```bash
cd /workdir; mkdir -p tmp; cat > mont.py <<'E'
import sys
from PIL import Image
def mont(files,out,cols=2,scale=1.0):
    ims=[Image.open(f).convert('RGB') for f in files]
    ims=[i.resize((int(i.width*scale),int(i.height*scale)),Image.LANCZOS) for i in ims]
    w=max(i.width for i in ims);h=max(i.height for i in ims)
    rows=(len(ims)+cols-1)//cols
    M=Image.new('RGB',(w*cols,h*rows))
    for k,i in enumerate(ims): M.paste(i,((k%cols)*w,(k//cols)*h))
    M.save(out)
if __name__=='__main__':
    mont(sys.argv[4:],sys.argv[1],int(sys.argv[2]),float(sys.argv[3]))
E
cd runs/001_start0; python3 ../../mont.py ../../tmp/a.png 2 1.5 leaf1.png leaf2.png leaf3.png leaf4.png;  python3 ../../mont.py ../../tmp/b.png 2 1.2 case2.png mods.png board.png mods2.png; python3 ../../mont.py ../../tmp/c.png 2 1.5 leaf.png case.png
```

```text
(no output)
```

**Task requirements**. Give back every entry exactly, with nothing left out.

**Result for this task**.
```bash
cd /workdir; mkdir -p tmp; cat > mont.py <<'E'
import sys
from PIL import Image
def mont(files,out,cols=2,scale=1.0):
    ims=[Image.open(f).convert('RGB') for f in files]
    ims=[i.resize((int(i.width*scale),int(i.height*scale)),Image.LANCZOS) for i in ims]
    w=max(i.width for i in ims);h=max(i.height for i in ims)
    rows=(len(ims)+cols-1)//cols
    M=Image.new('RGB',(w*cols,h*rows))
    for k,i in enumerate(ims): M.paste(i,((k%cols)*w,(k//cols)*h))
    M.save(out)
if __name__=='__main__':
    mont(sys.argv[4:],sys.argv[1],int(sys.argv[2]),float(sys.argv[3]))
E
cd runs/001_start0; python3 ../../mont.py ../../tmp/a.png 2 1.5 leaf1.png leaf2.png leaf3.png leaf4.png;  python3 ../../mont.py ../../tmp/b.png 2 1.2 case2.png mods.png board.png mods2.png; python3 ../../mont.py ../../tmp/c.png 2 1.5 leaf.png case.png
```

```text
(no output)
```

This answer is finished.